Moreover, Baltimore hasn’t had a decent repertory movie theater in the 18 years I’ve lived here. The Charles, The Senator, and The Parkway all played revivals here and there, along with some scraps from the Cinemark and CinéBistro chains, but when they all closed last March, Baltimore’s film culture didn’t lose much. Don’t get me wrong: I miss going to Monday night revivals at The Charles. But that was once a week, programmed by one person—very well, but just one man. Without theaters, I captured more film history than I ever could’ve in a normal release year.
Crisis gave me good side effects: proximity to Beyond Video and my immediate family, who love movies as much as I do and are the only people I see on a regular basis for the time being, have not kept me away from the cinema. Far from it: as we take turns picking movies, my parents have tended toward movies released around their courtship and early marriage, roughly from the late-1980s to the mid-1990s. Plenty falls out of this range, but it’s been instructive watching movies they probably saw together on a date or on VHS once and never again since.
Previous year’s piffle is almost more interesting or “watchable” than fresh trash. I didn’t dislike Bacurau, but I was let down by a movie that’s gained some momentum and checks every indie cliche of the last few years: class warfare, psychedelic drugs, extremely realistic violence and gore, “crazy” genre-bending that’s much more mannered and neat than advertised, and the staid earnestness of a “statement.” Save the drugs (unless you consider an allergic reaction to peach fuzz “heady”), all of those apply to Parasite, but that was a great movie, one that didn’t disdain or misunderstand entertainment.

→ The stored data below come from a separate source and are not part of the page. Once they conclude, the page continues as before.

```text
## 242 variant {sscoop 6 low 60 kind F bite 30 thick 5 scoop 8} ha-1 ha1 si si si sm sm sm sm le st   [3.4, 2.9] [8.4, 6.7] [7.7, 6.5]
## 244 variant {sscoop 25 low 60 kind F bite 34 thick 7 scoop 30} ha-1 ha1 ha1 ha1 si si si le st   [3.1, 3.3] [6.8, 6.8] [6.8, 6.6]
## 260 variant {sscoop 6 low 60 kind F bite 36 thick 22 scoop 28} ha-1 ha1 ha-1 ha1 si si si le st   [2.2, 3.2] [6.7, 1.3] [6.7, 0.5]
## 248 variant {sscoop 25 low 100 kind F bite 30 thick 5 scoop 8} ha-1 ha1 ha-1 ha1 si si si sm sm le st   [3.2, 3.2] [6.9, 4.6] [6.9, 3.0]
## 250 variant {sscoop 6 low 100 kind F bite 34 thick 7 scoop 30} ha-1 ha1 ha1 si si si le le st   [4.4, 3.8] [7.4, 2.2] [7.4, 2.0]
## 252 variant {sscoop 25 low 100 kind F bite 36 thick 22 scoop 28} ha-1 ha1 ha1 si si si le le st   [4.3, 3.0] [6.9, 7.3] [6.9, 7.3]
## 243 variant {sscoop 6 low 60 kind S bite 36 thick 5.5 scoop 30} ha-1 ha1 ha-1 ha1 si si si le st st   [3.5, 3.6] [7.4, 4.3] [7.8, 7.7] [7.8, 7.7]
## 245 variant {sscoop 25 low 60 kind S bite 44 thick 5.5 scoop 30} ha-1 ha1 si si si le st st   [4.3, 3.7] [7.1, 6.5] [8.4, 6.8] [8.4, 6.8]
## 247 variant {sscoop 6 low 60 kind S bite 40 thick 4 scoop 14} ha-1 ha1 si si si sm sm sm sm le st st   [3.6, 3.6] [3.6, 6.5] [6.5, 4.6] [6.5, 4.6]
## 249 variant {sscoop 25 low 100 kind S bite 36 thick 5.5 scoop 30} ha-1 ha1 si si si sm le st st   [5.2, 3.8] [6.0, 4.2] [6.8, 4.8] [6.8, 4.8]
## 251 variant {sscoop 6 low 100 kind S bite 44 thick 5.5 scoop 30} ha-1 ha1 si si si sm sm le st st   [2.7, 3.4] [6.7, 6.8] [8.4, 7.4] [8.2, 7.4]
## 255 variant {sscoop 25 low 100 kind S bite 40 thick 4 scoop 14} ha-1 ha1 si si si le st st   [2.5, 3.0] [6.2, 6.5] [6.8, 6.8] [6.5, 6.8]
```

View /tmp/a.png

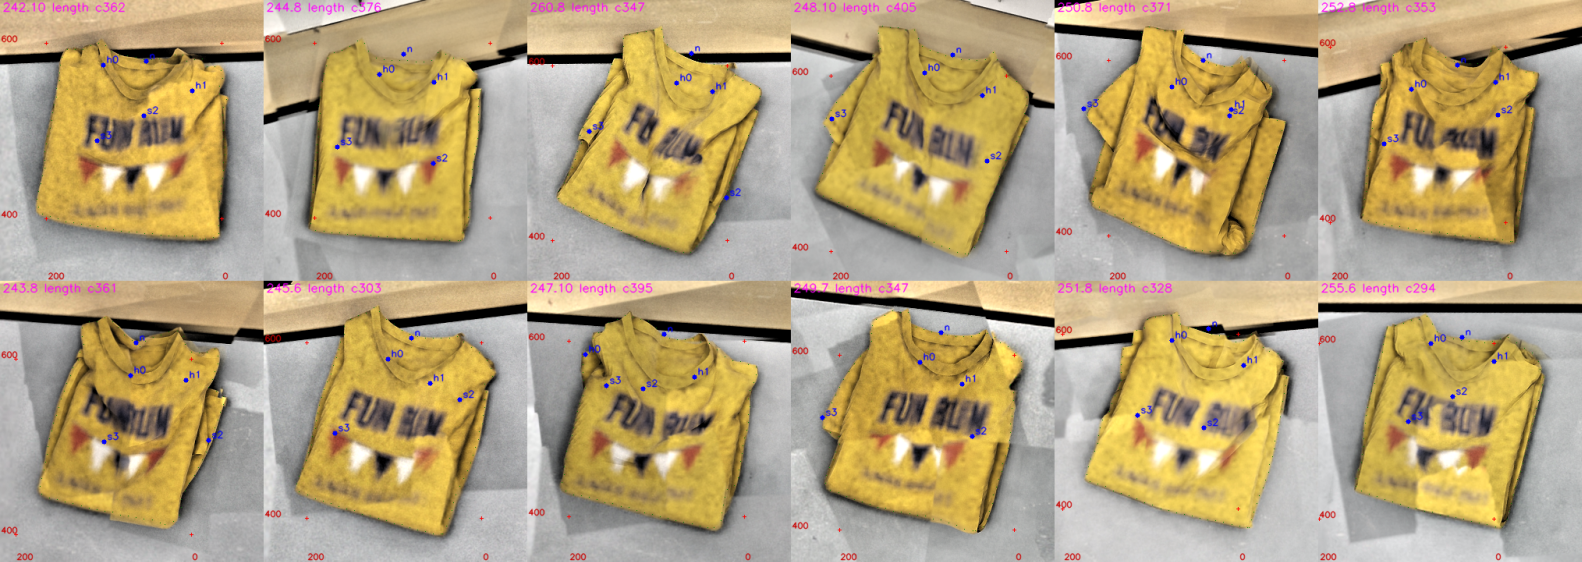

Bong, a voracious student of cinema, is someone with a political agenda who knows how to incorporate it into his work without creating tracts or bloated “statements.”
The last thing I wanted to watch in 2020 was a “statement.” I didn’t want to hear from anyone about the present, or “these uncertain,” “these unprecedented times”—because when I did snap out of my brief pandemic panic fugue, in the last week of March, I found comfort and energy in films. Anyone with a passing knowledge of film history has a passing knowledge of the 20th century (and mangled and, in some cases, beautifully distorted visions of previous centuries), and knowing what people lived through in “the American century” makes the current situation feel like a picnic. Alone, sure, but what can we do?
The cinema in 2020, the thing that filled its void in our dream worlds, was a jagged clump of junk collected from the sinks and sewers of pop culture, social media, and current events. Donald Trump remained immune to parody, and the spectacle he created topped most everything else on offer. With a new administration only nine days away, brace yourself for “a return to pop culture” that shows how little it has to offer in comparison to our insane reality. The next several years could be like Ireland’s Troubles, or the Years of Lead in Italy, with incidents like last week’s violent protest at the Capitol repeated ad nauseam across the country—some real, some “fake.”
People will die either way, but that’s not important to the story: all that matters is what brand of “terrorists” are responsible. Domestic, of course—we’ve dispatched with the “War on Terror,” according to one of its architects—but what kind of domestic terrorist? White supremacist? Neo-Nazi? QAnon? 5G “skeptic”? The cinema must confront, influence, and eventually transcend this reality.